Biak (Antaranews Papua) - Sebanyak 19 kepala keluarga (KK) korban kebakaran di permukiman warga Patina, Kelurahan Fandoi, Distrik Biak Kota,Kabupaten Biak Numfor, Papua, membutuhkan bantuan pemerintah daerah untuk mengembalikan trauma psikologis.
Ketua Takmir Masjid Al Amin Biak, Abdul Wahab, Rabu, mengatakan belasan KK korban kebakaran dapat diberikan bantuan berupa natura, bahan bangunan rumah hingga uang untuk membangun rumah tinggal yang sudah ludes dilalap si jago merah pada Senin(19/11) malam.
"Kami pengurus takmir masjid Al Amin Patina sudah menyediakan tempat penampungan sementara, ya sebagian besar korban kebakaran ada yang tidak mempunyai harta simpanan lagi karena sudah terbakar," kata Abdul Wahab didampingi Lurah Fandoi, Marthen Kafiar di lokasi posko penampungan.
Ia berharap dukungan bantuan langsung dari pemerintah daerah melalui dinas terkait sangat dinantikan warga korban kebakaran.
Husen, salah satu korban kebakaran mengakui hari kedua pascakebakaran melanda permukiman warga Patina, ia masih menunggu bantuan pemerintah daerah guna meringankan beban.
"Saya masih mencari sisa-sisa harta di lokasi kebakaran, ya barang sisa kebakaran yang utuh dapat dijual untuk keperluan membiayai makan minum keseharian keluarga," ujarnya di sela-sela pencarian barang sisa kebakaran kompleks Patina Biak.
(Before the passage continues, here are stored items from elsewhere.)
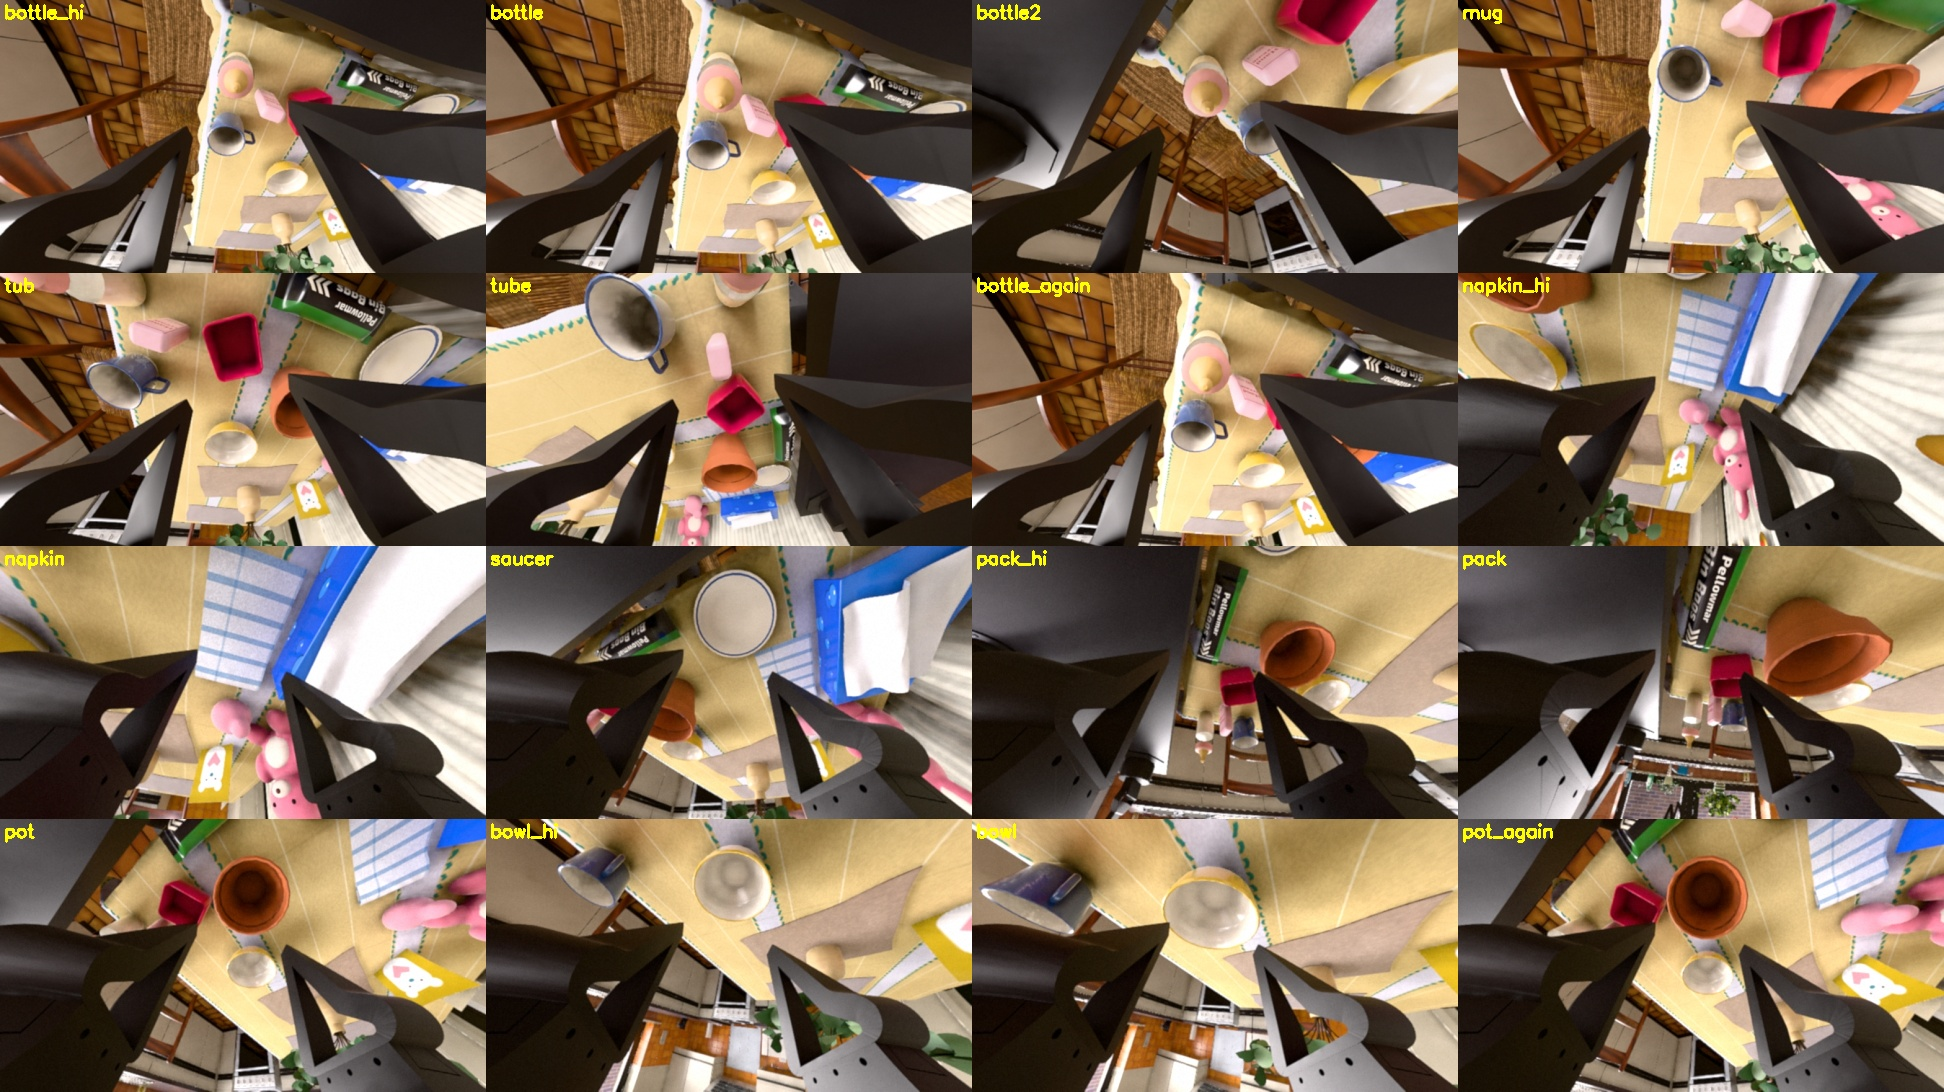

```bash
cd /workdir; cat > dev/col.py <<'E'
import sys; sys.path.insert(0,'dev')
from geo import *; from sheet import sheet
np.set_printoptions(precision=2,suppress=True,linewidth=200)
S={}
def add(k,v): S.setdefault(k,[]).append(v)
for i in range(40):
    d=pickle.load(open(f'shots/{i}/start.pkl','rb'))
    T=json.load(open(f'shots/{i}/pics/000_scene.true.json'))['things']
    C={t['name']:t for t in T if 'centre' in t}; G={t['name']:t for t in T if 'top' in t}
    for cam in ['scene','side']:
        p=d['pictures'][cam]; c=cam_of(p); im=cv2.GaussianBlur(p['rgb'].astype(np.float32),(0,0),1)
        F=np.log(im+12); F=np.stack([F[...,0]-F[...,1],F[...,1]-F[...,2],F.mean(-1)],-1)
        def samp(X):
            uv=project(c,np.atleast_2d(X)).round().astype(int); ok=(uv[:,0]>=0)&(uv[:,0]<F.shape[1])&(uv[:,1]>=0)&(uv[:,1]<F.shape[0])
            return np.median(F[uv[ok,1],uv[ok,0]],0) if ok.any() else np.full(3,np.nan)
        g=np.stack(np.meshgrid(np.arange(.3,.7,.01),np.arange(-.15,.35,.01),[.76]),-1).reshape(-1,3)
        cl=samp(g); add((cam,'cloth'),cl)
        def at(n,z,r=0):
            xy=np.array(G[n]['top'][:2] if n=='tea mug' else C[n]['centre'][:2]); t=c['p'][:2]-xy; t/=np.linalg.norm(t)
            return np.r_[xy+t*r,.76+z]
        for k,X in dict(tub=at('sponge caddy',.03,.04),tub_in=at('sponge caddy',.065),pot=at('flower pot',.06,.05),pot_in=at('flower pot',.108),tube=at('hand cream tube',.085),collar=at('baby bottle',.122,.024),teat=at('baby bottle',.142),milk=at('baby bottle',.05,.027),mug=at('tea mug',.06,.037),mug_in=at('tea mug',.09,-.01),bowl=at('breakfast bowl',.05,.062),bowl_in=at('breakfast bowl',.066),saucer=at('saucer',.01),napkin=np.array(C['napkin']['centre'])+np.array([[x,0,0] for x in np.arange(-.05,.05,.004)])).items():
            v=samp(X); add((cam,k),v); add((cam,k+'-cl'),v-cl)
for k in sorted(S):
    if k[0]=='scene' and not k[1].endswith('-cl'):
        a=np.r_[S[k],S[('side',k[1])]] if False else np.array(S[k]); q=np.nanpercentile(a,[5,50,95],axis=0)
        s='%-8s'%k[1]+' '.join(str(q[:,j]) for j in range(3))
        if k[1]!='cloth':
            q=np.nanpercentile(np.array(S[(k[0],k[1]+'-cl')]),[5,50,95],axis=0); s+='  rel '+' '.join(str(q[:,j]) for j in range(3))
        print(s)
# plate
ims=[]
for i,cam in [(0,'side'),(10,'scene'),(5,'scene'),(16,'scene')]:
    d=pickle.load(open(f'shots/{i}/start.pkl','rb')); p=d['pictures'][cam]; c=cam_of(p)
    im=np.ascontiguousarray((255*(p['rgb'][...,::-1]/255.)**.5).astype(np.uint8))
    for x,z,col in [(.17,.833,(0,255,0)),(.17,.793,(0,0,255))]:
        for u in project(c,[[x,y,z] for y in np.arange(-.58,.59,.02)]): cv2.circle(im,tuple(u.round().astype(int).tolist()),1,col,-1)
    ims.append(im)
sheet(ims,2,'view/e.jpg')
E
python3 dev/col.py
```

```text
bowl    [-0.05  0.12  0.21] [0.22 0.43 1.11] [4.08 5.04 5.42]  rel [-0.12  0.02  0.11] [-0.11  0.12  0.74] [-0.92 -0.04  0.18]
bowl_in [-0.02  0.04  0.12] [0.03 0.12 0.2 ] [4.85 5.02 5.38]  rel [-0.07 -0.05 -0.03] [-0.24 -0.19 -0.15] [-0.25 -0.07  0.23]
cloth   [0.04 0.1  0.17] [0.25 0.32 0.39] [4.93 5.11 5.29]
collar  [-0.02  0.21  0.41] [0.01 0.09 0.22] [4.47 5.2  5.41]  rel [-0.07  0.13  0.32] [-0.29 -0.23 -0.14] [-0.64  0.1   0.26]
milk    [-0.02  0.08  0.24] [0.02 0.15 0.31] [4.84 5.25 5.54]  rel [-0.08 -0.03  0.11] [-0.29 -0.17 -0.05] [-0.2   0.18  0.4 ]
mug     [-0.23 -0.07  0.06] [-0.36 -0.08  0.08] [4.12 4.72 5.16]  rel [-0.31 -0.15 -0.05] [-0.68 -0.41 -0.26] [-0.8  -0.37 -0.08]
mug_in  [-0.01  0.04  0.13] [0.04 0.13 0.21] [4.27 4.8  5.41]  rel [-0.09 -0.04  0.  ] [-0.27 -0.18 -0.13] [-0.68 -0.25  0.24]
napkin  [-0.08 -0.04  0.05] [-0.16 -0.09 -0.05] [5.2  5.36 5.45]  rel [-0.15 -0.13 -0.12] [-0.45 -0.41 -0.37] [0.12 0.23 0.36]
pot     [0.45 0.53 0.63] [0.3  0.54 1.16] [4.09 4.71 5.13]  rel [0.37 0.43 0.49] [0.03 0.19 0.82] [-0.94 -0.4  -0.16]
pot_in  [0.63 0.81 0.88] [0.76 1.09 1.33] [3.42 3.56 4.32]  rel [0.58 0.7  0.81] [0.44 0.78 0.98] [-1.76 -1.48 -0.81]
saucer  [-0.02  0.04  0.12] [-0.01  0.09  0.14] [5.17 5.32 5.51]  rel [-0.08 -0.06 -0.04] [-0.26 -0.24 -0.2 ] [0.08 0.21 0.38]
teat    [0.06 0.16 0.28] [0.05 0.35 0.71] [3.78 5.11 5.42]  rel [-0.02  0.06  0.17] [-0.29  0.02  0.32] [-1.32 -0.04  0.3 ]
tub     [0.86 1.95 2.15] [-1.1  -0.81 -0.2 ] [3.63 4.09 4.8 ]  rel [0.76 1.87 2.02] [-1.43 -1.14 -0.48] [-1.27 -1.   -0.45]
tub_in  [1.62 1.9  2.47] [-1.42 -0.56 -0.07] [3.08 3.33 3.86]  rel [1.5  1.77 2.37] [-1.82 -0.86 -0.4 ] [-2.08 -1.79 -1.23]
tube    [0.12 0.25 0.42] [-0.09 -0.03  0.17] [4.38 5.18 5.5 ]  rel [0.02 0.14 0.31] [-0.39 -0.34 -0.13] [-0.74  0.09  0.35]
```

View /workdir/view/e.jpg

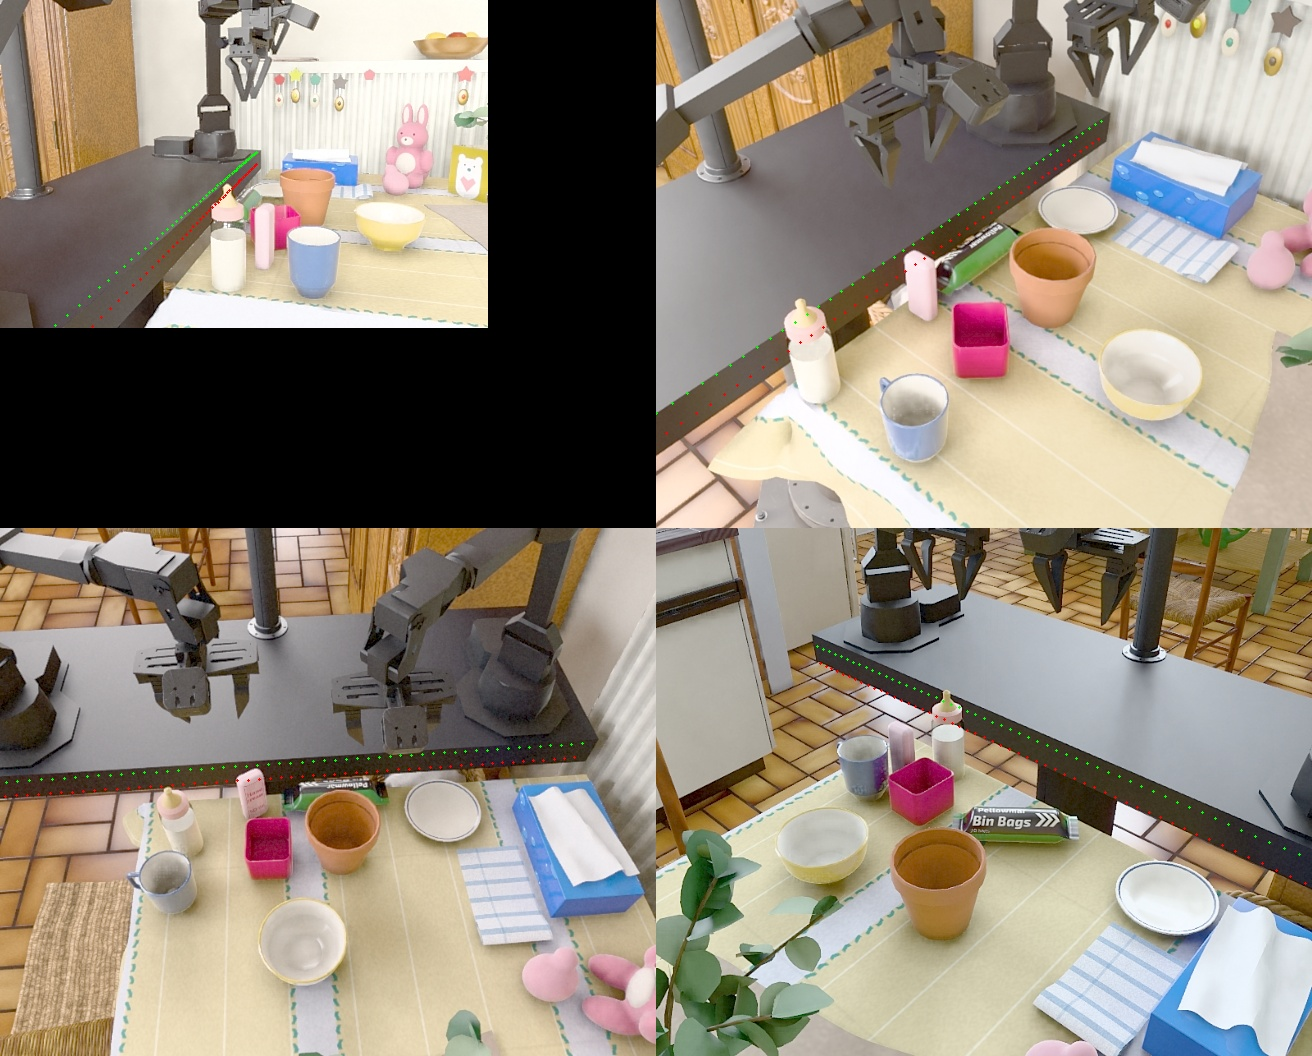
Ia berharap dalam waktu dekat ada bantuan pemerintah sehingga para korban kebakaran dapat membangun rumah sederhana untuk tempat berteduh bersama anak dan istri mereka.
Sebelumnya, Kapolres Biak AKBP Mada Indra Laksanta menyatakan, belasan KK korban kebakaran akan disediakan Posko sementara sebagai tempat tinggal korban.
"Hasil koordinasi Polres dengan dinas terkait Posko penampung sementara korban kebakaran ditempatkan di halaman Mapolsek Biak Kota,"ujarnya.
Hingga, Rabu (21/11), pukul 12.30 WIT, belasan KK korban kebakaran masih mencari sisa harta di puing-puing rumah yang sudah hangus dilalap si jago merah pada Senin malam (19/11).